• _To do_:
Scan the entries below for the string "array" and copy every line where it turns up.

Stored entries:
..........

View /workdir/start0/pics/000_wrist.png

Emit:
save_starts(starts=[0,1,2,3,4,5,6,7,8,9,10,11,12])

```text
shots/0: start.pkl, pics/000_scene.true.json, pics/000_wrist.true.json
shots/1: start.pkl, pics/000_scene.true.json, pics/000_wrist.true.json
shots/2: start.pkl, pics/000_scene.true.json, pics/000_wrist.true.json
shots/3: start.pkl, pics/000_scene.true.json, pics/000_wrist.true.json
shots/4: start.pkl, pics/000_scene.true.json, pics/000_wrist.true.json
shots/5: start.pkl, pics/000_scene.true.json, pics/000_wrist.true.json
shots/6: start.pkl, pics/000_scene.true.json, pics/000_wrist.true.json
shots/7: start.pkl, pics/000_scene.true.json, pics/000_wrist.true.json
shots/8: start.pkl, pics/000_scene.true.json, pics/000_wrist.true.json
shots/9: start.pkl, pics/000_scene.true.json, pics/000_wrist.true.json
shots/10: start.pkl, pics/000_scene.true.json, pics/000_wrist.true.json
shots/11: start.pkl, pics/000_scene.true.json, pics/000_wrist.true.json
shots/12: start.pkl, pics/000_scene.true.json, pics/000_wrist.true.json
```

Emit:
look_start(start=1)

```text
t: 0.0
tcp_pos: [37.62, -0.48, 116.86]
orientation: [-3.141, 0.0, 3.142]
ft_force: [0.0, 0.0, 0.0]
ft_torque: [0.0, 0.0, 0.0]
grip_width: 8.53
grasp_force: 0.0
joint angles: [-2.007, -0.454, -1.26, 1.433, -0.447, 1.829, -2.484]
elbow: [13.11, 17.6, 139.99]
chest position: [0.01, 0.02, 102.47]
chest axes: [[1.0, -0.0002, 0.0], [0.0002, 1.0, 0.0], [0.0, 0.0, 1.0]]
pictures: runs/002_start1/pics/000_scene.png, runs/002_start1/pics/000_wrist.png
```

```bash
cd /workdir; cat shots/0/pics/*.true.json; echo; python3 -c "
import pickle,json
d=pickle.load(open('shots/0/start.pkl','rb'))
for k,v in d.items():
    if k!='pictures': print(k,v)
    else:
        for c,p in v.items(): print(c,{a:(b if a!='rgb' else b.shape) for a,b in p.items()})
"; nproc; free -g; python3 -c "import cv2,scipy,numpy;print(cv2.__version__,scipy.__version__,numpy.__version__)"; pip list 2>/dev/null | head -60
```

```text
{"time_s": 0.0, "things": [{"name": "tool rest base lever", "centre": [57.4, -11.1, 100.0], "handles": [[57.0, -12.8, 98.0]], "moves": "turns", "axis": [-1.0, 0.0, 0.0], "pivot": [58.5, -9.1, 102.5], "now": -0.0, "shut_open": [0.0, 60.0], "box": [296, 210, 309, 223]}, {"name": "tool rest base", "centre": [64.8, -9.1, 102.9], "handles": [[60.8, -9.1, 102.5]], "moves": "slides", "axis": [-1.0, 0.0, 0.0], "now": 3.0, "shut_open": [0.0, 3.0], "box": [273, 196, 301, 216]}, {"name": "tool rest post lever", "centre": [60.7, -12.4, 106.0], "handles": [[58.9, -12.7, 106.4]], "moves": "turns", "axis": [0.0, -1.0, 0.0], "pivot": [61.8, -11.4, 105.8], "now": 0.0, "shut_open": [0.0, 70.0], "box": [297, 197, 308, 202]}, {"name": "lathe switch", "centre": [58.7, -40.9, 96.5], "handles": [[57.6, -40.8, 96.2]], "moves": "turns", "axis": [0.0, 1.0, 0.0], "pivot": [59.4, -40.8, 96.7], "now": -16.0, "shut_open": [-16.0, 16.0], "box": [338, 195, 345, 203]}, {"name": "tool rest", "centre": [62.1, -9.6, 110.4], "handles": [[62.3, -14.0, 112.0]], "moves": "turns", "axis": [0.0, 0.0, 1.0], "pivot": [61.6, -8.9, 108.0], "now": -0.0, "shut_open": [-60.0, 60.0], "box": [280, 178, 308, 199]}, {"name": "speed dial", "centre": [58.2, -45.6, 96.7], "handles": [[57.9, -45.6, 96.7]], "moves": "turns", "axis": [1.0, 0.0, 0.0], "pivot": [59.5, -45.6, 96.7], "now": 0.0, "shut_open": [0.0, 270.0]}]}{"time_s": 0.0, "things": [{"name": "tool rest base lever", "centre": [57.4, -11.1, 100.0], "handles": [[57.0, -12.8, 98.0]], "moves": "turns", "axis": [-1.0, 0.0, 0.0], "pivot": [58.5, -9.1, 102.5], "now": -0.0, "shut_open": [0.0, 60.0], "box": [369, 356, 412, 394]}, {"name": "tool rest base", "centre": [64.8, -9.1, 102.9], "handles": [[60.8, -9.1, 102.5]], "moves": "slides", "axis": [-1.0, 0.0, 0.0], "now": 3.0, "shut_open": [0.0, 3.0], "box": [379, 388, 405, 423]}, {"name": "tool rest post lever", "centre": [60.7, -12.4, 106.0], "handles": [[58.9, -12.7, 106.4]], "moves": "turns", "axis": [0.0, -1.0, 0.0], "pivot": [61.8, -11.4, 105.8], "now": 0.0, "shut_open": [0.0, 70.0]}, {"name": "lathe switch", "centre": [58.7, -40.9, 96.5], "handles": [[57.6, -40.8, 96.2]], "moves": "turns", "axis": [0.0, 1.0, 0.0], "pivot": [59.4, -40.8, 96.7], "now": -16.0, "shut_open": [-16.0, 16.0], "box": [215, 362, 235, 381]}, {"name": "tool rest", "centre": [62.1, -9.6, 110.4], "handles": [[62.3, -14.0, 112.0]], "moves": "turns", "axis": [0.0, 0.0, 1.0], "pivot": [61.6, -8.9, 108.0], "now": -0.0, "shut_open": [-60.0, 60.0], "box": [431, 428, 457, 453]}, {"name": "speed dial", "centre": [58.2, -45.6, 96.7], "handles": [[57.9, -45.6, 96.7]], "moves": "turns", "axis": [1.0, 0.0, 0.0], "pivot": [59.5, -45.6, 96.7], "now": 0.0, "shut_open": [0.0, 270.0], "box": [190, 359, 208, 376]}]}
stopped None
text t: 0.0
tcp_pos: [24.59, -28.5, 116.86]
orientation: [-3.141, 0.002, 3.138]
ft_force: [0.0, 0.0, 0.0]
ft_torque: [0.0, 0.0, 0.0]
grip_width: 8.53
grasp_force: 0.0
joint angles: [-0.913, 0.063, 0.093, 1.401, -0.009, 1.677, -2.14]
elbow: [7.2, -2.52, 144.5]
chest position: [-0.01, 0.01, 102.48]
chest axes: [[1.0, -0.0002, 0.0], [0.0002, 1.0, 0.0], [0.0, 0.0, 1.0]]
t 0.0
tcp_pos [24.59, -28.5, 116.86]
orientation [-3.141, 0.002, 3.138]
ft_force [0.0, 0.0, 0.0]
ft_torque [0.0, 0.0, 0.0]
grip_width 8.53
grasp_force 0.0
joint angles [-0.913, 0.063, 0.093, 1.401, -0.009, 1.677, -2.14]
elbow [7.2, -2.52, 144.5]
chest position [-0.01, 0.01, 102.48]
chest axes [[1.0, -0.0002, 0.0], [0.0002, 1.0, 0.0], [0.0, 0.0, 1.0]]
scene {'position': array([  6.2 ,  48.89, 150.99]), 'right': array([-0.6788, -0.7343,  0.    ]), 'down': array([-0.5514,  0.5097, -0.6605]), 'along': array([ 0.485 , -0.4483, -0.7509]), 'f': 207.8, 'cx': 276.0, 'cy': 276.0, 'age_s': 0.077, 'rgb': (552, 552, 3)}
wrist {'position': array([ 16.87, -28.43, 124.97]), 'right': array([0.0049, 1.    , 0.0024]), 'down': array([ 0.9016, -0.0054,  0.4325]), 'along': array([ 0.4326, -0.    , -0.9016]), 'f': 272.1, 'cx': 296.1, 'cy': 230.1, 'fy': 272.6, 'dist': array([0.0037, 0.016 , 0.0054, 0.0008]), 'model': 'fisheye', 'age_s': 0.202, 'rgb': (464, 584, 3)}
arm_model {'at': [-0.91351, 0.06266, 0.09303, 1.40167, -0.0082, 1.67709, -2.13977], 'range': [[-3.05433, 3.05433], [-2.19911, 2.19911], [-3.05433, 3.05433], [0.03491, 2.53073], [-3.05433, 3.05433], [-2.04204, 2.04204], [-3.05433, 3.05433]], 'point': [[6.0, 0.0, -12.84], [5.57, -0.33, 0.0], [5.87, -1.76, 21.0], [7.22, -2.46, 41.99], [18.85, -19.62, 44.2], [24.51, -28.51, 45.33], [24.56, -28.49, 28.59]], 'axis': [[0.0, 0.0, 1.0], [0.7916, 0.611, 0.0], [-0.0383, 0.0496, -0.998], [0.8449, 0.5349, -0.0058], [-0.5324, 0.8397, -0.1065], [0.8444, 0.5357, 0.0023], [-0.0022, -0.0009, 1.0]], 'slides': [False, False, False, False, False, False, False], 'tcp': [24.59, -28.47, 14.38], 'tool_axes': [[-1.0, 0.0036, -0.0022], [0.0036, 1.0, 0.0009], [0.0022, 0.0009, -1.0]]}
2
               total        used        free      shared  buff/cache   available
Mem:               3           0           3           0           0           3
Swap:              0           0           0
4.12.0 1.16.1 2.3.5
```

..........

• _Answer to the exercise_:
scene {'position': array([  6.2 ,  48.89, 150.99]), 'right': array([-0.6788, -0.7343,  0.    ]), 'down': array([-0.5514,  0.5097, -0.6605]), 'along': array([ 0.485 , -0.4483, -0.7509]), 'f': 207.8, 'cx': 276.0, 'cy': 276.0, 'age_s': 0.077, 'rgb': (552, 552, 3)}
wrist {'position': array([ 16.87, -28.43, 124.97]), 'right': array([0.0049, 1.    , 0.0024]), 'down': array([ 0.9016, -0.0054,  0.4325]), 'along': array([ 0.4326, -0.    , -0.9016]), 'f': 272.1, 'cx': 296.1, 'cy': 230.1, 'fy': 272.6, 'dist': array([0.0037, 0.016 , 0.0054, 0.0008]), 'model': 'fisheye', 'age_s': 0.202, 'rgb': (464, 584, 3)}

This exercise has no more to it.